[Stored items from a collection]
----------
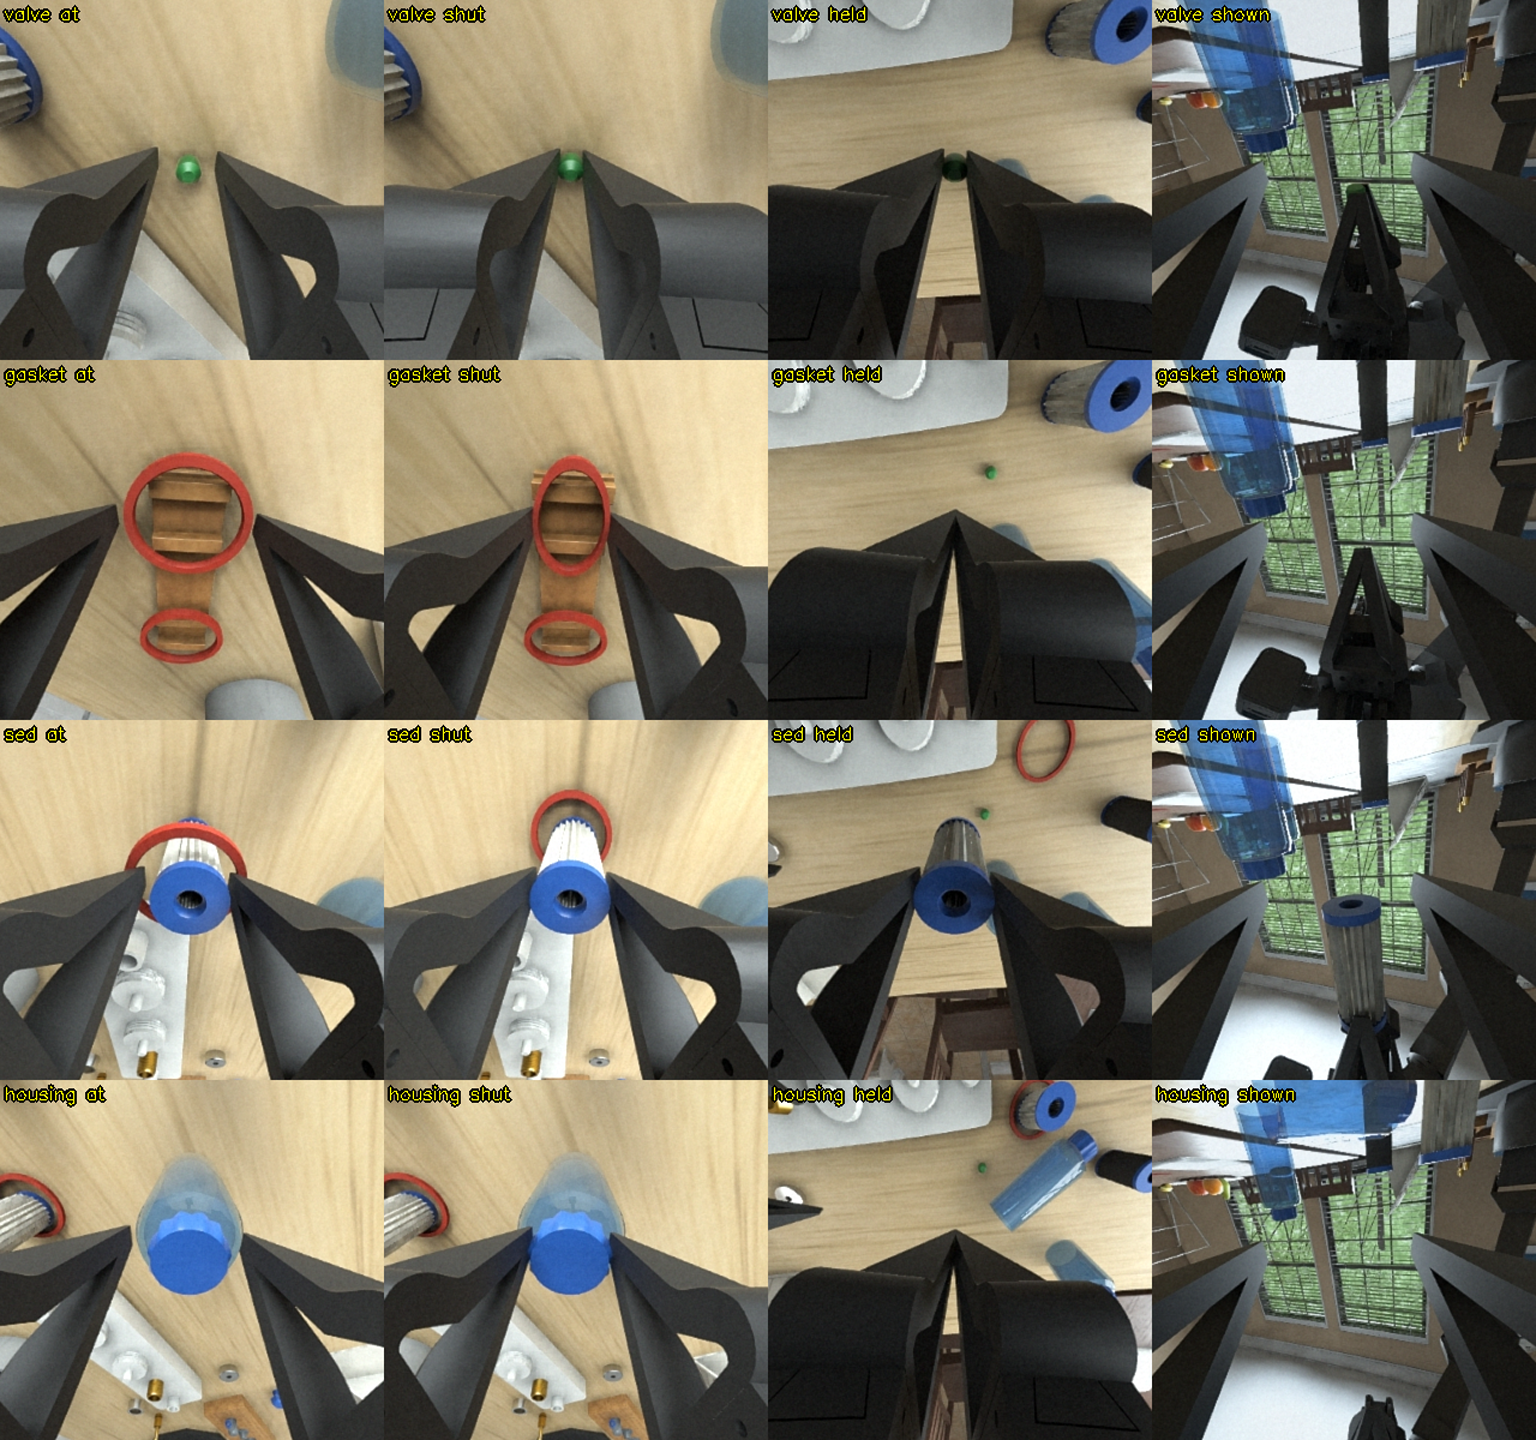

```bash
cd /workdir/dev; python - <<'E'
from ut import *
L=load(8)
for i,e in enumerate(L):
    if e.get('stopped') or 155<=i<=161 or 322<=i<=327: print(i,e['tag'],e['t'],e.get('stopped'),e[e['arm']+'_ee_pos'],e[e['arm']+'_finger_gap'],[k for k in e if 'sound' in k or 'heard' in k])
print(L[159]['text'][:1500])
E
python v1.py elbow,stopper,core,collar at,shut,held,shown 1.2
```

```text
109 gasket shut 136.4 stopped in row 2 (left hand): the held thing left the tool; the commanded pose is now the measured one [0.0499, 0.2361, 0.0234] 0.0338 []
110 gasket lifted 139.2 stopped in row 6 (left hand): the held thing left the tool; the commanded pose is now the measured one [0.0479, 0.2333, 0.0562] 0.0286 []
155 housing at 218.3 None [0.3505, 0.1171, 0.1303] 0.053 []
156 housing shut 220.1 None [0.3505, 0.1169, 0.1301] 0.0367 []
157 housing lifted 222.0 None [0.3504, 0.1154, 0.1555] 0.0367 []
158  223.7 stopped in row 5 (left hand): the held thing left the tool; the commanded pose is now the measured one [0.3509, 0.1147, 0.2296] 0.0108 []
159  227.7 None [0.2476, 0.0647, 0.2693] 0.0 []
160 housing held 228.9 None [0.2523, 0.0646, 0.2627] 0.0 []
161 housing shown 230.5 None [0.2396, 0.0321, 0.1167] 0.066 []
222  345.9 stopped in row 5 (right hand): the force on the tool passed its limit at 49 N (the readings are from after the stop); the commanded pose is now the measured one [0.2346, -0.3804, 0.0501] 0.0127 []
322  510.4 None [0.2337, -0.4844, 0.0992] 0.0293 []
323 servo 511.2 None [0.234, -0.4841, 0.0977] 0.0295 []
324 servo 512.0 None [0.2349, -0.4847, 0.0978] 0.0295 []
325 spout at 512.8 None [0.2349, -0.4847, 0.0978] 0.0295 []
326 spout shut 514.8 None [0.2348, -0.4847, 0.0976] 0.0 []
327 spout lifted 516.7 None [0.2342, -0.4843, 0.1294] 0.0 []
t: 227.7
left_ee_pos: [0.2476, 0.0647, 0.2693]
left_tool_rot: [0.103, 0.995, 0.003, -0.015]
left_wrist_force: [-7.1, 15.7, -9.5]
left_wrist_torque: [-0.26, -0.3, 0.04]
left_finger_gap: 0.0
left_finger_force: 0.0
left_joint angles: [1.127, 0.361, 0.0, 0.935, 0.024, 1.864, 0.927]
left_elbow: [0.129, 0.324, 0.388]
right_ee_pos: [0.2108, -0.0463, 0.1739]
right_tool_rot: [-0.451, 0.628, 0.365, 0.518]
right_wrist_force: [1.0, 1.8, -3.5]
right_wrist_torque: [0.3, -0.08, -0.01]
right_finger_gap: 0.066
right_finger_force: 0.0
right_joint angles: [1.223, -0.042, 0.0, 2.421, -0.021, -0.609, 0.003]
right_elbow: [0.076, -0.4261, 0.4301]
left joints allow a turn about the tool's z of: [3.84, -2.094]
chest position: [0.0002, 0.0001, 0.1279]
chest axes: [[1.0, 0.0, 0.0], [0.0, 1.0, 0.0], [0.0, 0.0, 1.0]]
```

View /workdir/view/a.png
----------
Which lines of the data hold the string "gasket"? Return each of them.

109 gasket shut 136.4 stopped in row 2 (left hand): the held thing left the tool; the commanded pose is now the measured one [0.0499, 0.2361, 0.0234] 0.0338 []
110 gasket lifted 139.2 stopped in row 6 (left hand): the held thing left the tool; the commanded pose is now the measured one [0.0479, 0.2333, 0.0562] 0.0286 []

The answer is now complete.